In the first place, we should make a sharp and explicit distinction between real education, and mere “schooling.” Many people who have completed relatively little formal schooling are nevertheless highly educated. Such people will always be voracious and inveterate readers. On the other hand, many people will have attended school, even well past the graduate level, and yet have little real breadth of subject matter or depth of comprehension with respect to those subjects. Oftentimes, persons of the latter sort will have intense schooling in a highly specialized subject. Perhaps the reader will already have noticed, without any comment on my part, how such specialized schooling lends itself to compartmentalization. (Anyone wishing to get a deeper sense of what I mean by “education” is encouraged to read John Dewey’s classic Democracy and Education.)

It is hardly possible to overstate he difference between schooling and education. Many people can do well, and even flourish, in school, without ever rising to the level of what I would characterize as substantive education. Tests can be passed with flying colors, papers written that satisfy all the standard criteria, oral exams administered in which canned questions receive canned answers, and so on. What makes this success in school possible is the capacity for compartmentalization, that shuts out the connectedness of ideas in favor of presenting a series of predetermined responses, all without the student ever engaging in the hard work of real thought or inquiry such as would connect these things together. The reverse of this situation is a student of genuine curiosity and intellectual breadth who is stifled by the constraints and expectations of formal schooling. (The worst aspect of this is, I would argue, the prevalence of standardized testing as a substitute for real education.) Such persons might quit school altogether, yet continue their devotion to genuine learning across the entire span of their long and variously productive lives.

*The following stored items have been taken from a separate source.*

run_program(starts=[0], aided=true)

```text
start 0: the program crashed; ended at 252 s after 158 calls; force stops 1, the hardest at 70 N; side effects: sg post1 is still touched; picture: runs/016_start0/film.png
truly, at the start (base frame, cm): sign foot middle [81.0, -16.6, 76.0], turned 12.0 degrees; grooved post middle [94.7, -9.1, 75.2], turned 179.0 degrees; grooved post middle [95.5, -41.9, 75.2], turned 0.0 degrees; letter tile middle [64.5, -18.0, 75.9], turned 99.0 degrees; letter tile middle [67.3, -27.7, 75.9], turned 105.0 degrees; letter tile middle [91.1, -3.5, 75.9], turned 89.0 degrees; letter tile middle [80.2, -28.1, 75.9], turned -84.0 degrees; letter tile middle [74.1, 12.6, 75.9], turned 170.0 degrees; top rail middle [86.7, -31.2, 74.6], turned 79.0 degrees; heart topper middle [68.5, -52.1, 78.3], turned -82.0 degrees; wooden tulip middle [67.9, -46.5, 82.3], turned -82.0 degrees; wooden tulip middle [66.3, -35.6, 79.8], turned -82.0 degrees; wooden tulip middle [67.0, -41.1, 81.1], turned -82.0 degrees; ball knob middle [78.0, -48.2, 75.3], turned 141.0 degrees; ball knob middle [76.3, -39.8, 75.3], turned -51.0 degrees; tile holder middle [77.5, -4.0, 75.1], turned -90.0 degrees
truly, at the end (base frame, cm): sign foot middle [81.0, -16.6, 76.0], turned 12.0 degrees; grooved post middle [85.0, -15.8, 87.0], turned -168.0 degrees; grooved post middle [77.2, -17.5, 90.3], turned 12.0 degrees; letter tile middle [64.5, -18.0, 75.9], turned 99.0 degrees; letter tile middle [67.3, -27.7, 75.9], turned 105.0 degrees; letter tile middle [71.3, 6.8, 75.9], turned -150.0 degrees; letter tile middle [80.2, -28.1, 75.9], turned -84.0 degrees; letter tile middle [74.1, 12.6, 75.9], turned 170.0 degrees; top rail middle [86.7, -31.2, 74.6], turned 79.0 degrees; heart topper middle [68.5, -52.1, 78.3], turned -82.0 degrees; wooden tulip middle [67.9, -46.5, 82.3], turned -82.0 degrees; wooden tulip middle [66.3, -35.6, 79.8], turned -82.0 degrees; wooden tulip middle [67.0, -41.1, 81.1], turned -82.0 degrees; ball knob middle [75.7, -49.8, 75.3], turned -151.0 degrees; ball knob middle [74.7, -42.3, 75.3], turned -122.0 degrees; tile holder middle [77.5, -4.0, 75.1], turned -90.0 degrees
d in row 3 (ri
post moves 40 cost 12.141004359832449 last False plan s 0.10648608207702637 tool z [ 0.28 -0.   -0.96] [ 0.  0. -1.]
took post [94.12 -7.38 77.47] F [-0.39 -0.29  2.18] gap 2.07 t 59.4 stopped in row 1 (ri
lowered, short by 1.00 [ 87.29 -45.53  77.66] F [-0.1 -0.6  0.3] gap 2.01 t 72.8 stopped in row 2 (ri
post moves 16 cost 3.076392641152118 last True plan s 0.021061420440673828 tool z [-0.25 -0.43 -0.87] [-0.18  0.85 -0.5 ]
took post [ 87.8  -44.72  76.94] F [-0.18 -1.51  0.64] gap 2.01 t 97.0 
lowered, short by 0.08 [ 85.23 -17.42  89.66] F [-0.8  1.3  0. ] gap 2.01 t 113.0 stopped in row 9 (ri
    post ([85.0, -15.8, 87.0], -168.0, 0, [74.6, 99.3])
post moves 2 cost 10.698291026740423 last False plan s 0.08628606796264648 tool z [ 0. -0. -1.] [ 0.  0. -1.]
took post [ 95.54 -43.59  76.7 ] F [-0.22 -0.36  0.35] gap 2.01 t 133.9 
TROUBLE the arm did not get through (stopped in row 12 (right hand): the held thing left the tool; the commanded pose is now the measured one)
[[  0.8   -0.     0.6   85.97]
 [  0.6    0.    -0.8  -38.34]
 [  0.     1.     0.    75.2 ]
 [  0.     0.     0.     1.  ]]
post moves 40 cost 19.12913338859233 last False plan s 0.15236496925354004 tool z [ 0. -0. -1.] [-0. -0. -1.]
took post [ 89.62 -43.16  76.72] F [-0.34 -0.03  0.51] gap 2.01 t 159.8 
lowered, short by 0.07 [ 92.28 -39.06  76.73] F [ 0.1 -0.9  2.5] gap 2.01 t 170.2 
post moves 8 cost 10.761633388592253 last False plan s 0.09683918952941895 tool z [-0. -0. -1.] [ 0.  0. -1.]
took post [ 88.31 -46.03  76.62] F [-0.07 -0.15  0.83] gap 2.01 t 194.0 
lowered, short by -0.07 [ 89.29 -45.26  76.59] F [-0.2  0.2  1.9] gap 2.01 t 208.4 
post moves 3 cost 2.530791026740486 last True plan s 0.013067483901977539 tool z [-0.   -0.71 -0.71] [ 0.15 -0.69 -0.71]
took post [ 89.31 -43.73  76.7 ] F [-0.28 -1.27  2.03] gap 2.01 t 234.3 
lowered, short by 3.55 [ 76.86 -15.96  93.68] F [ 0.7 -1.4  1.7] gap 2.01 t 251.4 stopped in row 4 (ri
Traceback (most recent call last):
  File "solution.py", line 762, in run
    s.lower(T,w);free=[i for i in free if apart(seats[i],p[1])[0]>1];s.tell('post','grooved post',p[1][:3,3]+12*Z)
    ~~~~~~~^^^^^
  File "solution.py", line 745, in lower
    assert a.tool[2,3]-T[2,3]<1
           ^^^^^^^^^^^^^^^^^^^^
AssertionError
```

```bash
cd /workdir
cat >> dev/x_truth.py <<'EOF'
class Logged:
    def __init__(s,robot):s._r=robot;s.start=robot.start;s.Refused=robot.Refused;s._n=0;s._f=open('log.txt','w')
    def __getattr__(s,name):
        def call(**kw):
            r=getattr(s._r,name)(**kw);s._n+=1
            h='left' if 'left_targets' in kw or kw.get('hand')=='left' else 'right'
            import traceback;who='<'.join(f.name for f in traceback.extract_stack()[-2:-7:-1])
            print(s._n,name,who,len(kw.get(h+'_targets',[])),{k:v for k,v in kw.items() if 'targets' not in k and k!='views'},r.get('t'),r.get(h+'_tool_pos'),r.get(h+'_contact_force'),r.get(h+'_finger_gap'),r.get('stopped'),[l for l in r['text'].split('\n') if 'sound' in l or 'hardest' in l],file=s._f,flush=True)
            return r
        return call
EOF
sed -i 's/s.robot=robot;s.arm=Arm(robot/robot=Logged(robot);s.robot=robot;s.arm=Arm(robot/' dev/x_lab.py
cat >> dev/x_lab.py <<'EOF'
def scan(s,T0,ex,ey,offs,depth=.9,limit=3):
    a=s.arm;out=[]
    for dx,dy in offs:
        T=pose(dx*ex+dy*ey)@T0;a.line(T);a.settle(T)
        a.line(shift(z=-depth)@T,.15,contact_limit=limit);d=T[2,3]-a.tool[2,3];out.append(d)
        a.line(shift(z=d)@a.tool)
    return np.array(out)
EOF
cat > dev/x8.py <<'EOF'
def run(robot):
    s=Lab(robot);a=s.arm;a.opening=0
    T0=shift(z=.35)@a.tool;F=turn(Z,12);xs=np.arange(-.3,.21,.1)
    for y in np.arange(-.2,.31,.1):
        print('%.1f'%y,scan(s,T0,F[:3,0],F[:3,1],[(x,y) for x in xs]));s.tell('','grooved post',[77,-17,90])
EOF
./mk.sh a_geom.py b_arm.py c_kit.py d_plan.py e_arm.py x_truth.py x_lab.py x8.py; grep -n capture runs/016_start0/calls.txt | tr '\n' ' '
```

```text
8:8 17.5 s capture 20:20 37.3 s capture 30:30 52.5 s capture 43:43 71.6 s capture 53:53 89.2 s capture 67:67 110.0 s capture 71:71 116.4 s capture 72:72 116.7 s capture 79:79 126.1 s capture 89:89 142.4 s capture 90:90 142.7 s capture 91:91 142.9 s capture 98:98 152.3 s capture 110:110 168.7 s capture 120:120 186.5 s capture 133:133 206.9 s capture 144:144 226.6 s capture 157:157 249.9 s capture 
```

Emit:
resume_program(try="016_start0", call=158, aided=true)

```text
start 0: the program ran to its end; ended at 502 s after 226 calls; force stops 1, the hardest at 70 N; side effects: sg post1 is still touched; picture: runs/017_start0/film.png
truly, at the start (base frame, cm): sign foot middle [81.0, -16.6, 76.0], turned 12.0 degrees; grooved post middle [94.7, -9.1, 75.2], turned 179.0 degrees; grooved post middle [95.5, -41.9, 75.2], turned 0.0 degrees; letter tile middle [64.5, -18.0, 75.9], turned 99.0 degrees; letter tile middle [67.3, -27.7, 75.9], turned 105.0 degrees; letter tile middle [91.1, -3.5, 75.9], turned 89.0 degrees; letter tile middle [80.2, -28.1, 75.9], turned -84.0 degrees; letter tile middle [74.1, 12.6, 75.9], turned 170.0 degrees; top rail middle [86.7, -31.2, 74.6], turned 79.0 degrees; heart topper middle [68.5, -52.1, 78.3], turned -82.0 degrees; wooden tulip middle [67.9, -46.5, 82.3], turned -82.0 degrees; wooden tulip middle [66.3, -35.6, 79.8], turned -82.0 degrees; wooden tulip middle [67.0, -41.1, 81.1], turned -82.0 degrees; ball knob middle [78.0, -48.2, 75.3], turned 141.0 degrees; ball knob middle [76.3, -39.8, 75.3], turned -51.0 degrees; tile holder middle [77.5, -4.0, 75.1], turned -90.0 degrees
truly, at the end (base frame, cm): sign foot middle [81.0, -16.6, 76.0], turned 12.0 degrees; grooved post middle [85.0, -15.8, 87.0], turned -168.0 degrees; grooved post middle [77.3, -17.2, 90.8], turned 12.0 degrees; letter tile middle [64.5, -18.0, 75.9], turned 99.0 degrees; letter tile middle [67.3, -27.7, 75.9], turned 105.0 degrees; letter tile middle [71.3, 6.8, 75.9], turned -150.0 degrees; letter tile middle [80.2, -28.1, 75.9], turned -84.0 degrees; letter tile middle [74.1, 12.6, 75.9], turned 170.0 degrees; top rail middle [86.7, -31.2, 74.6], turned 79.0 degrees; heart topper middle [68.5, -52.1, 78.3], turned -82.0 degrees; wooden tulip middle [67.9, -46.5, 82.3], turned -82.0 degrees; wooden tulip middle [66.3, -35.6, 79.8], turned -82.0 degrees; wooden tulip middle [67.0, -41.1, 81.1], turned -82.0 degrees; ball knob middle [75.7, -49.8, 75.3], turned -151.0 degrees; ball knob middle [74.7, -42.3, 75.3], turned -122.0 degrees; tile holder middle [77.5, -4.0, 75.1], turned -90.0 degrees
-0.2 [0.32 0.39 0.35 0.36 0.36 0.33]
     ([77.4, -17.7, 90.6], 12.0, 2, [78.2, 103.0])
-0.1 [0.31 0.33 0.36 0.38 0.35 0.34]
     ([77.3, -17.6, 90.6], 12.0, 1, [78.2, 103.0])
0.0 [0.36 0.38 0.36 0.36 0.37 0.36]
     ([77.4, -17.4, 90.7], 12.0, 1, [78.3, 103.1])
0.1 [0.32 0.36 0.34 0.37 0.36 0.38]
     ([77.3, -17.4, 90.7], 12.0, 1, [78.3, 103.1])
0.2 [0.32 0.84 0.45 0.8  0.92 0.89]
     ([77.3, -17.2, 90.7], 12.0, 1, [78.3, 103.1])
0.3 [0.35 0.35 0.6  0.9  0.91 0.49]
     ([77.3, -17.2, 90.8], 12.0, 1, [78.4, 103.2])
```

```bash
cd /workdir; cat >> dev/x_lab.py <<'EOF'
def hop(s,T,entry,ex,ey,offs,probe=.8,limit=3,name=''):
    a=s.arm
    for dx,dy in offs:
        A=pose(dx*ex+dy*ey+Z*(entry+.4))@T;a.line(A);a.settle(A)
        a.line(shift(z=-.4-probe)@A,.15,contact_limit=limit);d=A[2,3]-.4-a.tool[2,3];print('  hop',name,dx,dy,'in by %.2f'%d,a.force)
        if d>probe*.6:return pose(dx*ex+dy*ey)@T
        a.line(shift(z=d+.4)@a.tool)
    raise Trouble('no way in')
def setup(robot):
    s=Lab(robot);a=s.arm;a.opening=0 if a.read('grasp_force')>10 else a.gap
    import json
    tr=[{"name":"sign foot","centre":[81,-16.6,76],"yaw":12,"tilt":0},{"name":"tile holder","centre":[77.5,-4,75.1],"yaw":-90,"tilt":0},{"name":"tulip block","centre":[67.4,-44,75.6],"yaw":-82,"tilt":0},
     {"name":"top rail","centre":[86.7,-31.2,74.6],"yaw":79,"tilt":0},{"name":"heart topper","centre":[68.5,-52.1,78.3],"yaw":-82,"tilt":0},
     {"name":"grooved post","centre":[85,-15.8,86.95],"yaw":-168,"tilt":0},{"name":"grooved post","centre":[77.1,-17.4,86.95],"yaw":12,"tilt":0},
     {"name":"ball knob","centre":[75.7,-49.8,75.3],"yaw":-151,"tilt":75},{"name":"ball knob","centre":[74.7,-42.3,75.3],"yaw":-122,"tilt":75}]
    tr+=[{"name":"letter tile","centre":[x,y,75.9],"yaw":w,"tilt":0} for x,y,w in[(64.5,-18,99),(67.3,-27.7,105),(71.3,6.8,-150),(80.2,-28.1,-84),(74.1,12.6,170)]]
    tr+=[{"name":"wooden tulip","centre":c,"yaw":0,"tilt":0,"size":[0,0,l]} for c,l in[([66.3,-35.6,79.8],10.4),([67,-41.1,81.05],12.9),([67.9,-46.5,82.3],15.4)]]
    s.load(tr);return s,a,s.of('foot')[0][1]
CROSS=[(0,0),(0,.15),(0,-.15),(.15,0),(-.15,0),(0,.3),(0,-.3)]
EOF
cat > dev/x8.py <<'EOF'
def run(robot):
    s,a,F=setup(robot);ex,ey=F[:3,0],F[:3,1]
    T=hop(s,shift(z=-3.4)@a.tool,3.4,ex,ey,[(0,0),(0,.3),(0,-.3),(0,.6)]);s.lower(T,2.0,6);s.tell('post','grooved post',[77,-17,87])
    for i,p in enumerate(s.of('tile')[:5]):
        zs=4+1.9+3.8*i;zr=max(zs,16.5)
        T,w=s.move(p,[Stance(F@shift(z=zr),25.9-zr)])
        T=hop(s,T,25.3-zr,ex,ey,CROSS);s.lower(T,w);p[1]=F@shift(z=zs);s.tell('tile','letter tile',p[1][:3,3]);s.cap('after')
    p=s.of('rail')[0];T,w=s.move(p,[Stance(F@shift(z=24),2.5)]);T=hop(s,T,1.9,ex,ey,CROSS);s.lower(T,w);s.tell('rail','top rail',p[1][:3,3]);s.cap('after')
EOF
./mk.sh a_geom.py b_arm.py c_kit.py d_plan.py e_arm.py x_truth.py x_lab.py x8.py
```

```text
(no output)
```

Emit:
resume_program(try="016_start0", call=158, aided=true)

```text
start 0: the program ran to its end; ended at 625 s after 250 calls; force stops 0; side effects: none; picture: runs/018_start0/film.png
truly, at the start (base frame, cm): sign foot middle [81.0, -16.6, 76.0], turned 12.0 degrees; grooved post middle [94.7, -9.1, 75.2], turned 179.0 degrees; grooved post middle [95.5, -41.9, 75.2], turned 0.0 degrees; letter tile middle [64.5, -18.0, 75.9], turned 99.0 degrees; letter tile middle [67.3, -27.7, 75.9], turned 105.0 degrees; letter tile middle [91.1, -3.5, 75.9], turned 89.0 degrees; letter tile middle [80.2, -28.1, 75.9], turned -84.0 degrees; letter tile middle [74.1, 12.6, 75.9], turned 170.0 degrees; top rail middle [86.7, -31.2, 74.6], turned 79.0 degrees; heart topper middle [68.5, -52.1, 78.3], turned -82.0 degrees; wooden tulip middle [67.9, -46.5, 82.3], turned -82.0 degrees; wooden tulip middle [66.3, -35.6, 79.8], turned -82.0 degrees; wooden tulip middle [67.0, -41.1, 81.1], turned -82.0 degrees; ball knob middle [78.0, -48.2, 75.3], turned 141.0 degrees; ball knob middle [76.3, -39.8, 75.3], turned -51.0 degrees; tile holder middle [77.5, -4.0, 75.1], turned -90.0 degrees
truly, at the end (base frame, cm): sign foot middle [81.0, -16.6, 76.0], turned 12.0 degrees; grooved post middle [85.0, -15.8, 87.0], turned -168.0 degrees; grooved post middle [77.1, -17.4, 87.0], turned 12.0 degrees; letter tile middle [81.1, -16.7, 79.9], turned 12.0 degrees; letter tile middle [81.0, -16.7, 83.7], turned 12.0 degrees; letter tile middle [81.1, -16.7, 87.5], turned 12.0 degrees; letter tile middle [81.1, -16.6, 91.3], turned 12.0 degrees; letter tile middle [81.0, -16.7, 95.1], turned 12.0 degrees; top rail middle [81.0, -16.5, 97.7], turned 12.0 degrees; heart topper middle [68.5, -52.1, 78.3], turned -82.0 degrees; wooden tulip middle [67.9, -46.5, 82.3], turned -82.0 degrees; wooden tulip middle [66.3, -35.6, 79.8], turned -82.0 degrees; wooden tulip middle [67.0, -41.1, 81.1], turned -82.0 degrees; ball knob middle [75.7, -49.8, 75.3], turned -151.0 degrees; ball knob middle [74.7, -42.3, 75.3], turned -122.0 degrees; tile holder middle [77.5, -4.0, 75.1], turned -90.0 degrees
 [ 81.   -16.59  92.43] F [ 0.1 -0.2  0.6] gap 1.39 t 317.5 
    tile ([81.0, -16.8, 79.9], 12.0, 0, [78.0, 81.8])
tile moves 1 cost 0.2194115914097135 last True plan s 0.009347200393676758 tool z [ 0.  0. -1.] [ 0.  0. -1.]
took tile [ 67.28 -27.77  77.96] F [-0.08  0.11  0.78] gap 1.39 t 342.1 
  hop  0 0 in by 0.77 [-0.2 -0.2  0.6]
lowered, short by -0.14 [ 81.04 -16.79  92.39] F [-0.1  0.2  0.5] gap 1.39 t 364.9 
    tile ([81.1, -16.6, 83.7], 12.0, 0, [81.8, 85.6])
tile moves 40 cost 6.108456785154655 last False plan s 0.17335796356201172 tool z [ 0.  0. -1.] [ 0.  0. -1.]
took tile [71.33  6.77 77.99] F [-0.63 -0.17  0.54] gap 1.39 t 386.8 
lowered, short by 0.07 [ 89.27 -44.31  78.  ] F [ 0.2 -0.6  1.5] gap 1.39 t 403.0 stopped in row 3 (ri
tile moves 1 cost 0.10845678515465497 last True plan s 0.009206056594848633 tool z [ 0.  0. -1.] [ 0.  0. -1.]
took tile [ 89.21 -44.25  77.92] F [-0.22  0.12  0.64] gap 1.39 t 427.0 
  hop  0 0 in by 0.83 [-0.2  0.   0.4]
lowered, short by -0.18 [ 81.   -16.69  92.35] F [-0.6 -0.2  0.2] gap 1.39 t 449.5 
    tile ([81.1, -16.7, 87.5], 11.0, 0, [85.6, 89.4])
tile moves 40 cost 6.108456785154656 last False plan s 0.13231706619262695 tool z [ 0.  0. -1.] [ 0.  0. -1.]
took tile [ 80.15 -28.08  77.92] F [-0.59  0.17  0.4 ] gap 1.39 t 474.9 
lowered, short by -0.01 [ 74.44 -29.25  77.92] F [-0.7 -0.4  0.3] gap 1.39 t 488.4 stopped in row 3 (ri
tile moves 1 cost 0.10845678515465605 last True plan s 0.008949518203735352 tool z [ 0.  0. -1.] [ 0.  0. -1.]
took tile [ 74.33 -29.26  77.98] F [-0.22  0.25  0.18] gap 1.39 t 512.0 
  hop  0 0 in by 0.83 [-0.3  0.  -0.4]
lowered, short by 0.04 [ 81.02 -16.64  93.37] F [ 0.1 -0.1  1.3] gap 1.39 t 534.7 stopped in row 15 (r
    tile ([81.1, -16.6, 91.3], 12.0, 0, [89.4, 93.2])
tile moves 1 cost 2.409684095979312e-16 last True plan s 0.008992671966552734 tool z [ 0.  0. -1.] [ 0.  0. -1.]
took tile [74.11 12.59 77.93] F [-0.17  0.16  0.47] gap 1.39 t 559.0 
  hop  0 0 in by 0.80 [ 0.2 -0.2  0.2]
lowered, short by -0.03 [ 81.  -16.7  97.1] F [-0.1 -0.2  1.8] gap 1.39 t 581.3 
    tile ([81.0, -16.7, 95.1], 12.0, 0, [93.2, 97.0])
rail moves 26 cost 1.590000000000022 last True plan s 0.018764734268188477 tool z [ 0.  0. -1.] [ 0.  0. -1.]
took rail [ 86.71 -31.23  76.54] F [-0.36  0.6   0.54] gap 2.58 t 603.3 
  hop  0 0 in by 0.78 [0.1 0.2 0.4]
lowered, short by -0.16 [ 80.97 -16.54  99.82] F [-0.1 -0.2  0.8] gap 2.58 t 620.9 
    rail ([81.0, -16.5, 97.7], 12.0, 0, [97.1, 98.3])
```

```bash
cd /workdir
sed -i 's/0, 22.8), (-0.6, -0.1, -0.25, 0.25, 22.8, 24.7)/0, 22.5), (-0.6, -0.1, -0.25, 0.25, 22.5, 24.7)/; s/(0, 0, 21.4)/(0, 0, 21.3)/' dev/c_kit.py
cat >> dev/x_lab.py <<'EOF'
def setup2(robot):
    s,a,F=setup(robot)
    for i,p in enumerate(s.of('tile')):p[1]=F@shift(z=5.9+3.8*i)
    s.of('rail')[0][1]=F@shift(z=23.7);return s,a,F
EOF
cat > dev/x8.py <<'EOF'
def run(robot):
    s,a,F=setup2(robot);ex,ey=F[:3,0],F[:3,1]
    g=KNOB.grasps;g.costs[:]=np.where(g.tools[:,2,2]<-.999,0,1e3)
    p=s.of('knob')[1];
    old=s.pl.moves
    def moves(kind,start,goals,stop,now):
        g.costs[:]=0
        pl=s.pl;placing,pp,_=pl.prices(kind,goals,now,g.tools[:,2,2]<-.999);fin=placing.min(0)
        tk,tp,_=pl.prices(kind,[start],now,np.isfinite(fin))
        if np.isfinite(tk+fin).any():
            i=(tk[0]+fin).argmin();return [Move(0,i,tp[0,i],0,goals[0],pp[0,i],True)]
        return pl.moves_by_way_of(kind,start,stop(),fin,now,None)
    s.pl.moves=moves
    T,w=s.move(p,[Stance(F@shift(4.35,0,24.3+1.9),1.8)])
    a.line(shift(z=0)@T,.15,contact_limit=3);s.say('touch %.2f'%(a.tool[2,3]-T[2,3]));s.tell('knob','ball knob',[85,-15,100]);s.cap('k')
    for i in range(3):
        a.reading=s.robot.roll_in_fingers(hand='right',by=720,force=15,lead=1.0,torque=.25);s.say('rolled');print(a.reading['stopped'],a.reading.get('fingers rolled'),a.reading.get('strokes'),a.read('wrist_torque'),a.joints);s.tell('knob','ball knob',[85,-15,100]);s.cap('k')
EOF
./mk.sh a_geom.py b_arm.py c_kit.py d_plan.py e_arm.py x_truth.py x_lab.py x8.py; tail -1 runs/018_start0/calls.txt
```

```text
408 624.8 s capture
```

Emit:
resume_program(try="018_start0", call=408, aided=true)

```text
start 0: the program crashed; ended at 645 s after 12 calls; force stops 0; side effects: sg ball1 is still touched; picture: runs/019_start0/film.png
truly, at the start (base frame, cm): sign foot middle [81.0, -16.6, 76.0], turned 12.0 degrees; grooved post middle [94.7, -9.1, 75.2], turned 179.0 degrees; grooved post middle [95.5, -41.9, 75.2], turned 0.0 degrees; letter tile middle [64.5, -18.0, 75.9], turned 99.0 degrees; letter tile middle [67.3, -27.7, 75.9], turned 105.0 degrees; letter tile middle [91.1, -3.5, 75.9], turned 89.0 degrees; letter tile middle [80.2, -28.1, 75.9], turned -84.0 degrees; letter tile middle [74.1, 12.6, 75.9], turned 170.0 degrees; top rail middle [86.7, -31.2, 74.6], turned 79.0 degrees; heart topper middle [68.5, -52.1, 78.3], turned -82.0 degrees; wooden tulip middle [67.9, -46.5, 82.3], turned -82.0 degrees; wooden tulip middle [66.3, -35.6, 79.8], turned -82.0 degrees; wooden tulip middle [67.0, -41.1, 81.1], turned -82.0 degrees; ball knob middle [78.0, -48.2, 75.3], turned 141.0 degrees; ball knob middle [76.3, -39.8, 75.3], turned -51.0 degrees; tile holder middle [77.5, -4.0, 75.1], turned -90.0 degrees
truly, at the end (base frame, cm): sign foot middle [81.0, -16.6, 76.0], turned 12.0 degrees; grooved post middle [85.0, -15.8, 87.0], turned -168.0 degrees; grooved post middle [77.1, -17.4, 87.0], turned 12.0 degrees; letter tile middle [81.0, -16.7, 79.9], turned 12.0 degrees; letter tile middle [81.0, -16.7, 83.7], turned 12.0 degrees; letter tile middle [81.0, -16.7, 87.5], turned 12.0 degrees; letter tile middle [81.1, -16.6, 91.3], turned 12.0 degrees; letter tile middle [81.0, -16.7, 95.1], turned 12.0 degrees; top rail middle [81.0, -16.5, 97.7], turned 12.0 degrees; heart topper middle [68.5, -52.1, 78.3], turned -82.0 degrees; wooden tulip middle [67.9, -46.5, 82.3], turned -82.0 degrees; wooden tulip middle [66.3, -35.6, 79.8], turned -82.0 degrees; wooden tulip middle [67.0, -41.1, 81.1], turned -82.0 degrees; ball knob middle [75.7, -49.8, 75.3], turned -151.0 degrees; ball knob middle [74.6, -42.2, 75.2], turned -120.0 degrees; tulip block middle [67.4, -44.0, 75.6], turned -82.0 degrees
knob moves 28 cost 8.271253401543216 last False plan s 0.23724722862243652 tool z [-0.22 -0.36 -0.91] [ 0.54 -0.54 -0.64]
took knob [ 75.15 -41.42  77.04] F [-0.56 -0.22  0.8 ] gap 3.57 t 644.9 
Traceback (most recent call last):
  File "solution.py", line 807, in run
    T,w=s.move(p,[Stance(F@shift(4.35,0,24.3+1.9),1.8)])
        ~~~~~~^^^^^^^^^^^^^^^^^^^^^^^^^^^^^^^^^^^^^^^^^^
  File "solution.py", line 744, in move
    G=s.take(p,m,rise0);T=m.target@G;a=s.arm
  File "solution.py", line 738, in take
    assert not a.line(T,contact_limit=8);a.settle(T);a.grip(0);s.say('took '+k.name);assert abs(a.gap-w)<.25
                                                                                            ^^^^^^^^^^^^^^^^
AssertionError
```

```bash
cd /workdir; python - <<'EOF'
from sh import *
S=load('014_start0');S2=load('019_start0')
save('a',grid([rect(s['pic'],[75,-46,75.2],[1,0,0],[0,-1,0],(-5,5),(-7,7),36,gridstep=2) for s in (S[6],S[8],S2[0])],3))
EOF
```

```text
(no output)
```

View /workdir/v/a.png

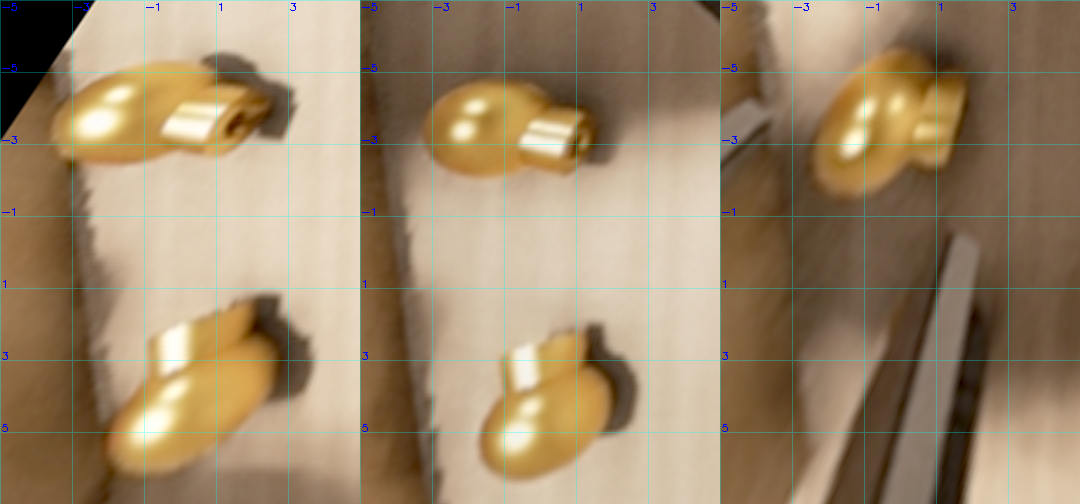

The second part of this equation is intelligence: if schooling is what gets you a degree, then education is what cultivates your intelligence. Obviously having a lot of schooling does not preclude having substantial education and refined intelligence. But by the same token, having a great deal of schooling by itself tells us nothing about the real span of a person’s intelligence. You might recall that in an earlier post, I defined intelligence as, “The broadly ranging multi-modal capacity for, and interest in, variegated forms of inquiry and experience.” Following up on that, I characterized philosophy as, “The critical and incisive development of intelligence in its widest context.” The effect of compartmentalization is to strangle the width of that context, and thus deny intelligence the fullness of its development in favor of a clever (at best) but extremely limited form of puzzle solving. Within each compartment, intelligence is given comparatively full play. But that play is not driven by the natural, free-ranging inquiry of intelligence. By the very nature of the compartmentalization, intelligence is driven by an outside agenda, typically that of a predetermined ideology. Hence the “broadly ranging” aspect of intelligence is blocked at the start; the range is just and only that of any given compartment, as dictated by the prior ideology.

Insofar, regardless of how much schooling such persons might have, they do NOT evince anything that can justifiably be praised as “intelligence.”

I must emphasize that this conclusion depends essentially upon my “definition” of intelligence. I freely acknowledge that this is an idiosyncratic approach; this is not a test that determines Mensa membership. I must also emphasize that while individuals may evince signs of Altemeyer’s authoritarian style of thinking, the arguments in both his book and here can only be genuinely applied to statistical aggregates. Translating those aggregative conclusions into specific claims about individual persons is not only unwise, it is frequently unfair.